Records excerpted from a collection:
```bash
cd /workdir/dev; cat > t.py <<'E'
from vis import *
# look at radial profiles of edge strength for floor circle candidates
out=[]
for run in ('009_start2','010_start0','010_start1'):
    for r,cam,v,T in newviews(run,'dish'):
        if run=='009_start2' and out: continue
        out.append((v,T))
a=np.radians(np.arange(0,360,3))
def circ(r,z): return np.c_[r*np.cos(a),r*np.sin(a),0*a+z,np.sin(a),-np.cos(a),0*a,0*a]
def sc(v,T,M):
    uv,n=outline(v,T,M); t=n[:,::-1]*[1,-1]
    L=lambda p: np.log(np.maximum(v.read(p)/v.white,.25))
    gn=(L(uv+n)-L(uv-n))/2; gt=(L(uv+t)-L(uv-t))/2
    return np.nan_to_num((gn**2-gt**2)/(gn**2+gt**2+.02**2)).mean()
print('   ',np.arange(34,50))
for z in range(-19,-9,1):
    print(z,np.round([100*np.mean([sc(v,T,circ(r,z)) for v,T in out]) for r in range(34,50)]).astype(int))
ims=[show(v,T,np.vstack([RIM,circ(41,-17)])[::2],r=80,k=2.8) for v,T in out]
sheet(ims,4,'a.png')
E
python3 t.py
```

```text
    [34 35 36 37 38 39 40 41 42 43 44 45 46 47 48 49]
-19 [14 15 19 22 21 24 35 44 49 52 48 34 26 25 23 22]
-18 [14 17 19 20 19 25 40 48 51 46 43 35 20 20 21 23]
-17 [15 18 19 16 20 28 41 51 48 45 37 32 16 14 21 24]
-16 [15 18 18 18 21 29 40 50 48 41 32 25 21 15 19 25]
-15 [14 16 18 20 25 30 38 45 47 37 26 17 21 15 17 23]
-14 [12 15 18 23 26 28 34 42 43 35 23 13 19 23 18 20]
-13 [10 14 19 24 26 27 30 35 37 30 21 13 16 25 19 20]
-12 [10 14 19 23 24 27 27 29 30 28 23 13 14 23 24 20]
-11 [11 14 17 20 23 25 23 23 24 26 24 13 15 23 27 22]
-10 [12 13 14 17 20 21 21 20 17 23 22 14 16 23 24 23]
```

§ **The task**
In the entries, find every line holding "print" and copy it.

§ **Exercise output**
print('   ',np.arange(34,50))
    print(z,np.round([100*np.mean([sc(v,T,circ(r,z)) for v,T in out]) for r in range(34,50)]).astype(int))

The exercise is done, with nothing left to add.